"Hustle was never meant to be a permanent state. It was a survival tool that has now expired."
- Dr. Mariel Buqué
This quote hit home...
We've been sold hustle as an identity. As proof of worth. As the price of admission for anyone who wants to build something meaningful.
But what if the very thing driving you is also draining you?
Dr. Buqué, a psychologist and trauma expert, explains that for many of us, especially high achievers, children of immigrants, anyone who's had to prove their place—hustle wasn't a choice. It was protection.
- Hustle kept us safe when we didn't feel "enough."
- Hustle gave us control when life felt chaotic.
- Hustle was the armour we put on so no one could see the soft spots underneath.

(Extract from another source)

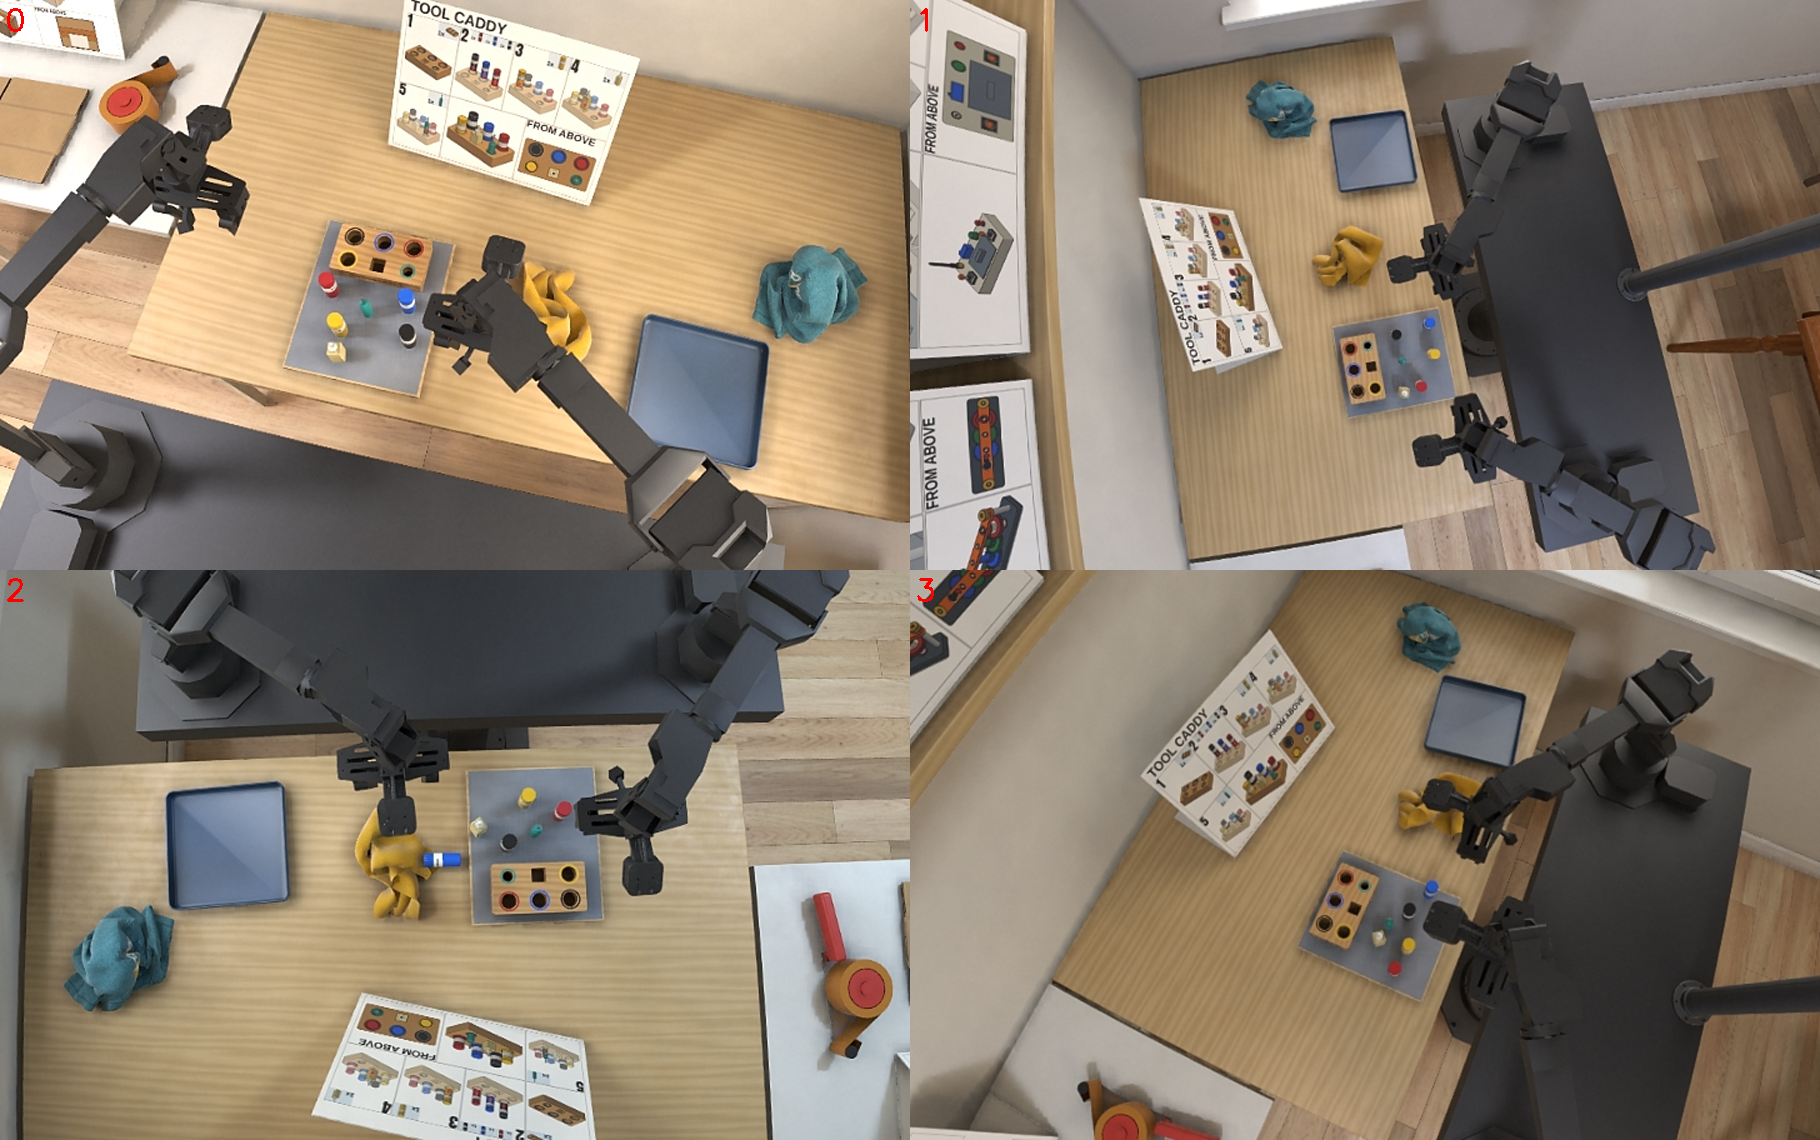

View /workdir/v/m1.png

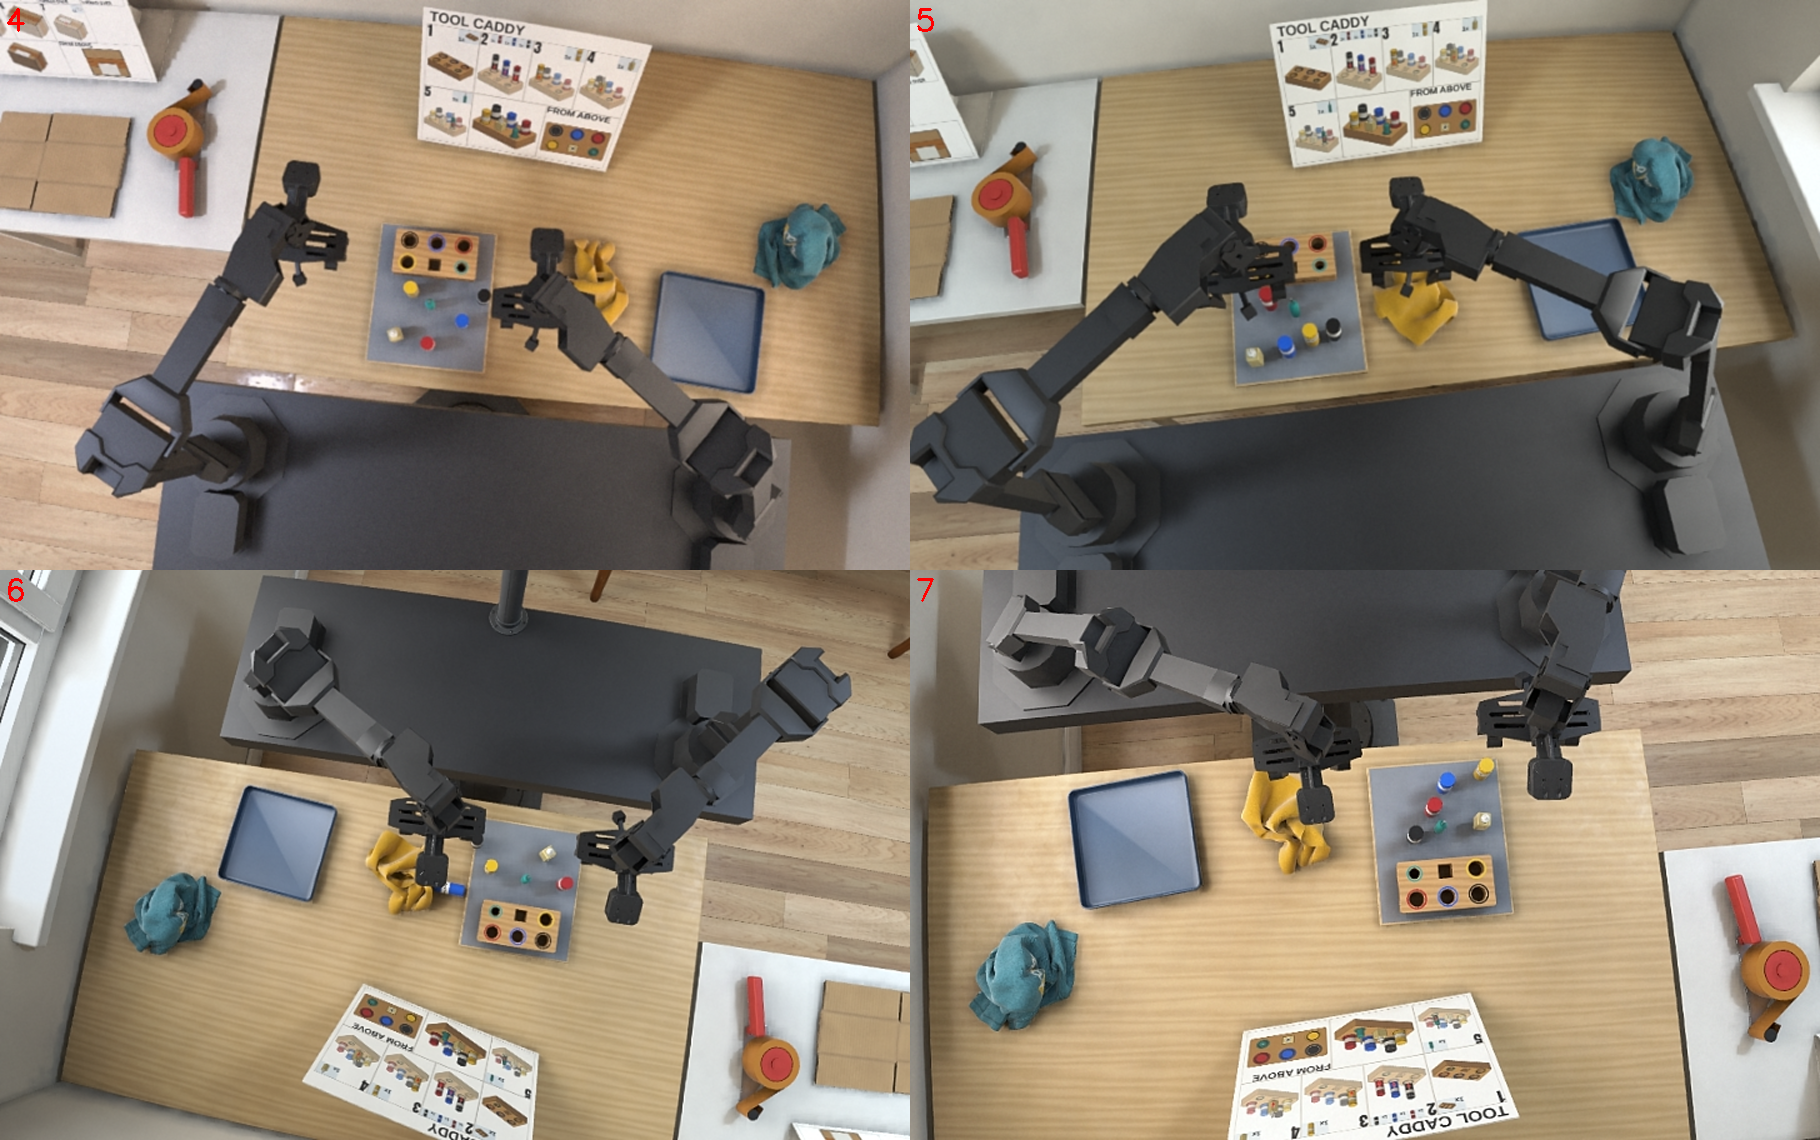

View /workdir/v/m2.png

And it worked. It got us here.
But here's the catch: What once protected you now just weighs you down when there's no battle left to fight.
If you're feeling:
- Exhausted but unable to stop
- Successful but empty
- Driven but disconnected from why
...it might not be that you're doing something wrong.
It might be that your survival tool has expired, and your nervous system is still running on emergency mode.
The neuroscience? (My fav!)
When we operate from survival hustle, we're stuck in sympathetic dominance (fight or flight). The brain perceives not hustling as a threat. So we keep running... even when no one's chasing us.
The way out isn't more discipline. It's safety.
It's letting your system know: You can rest now. You've already survived. Now it's time to build from wholeness, not from lack. I shared a little bit more of my story / about this topic HERE. So here's my question for you today:
What would you build if you stopped building to prove you belong and started building from a place of already belonging? Are you already doing that?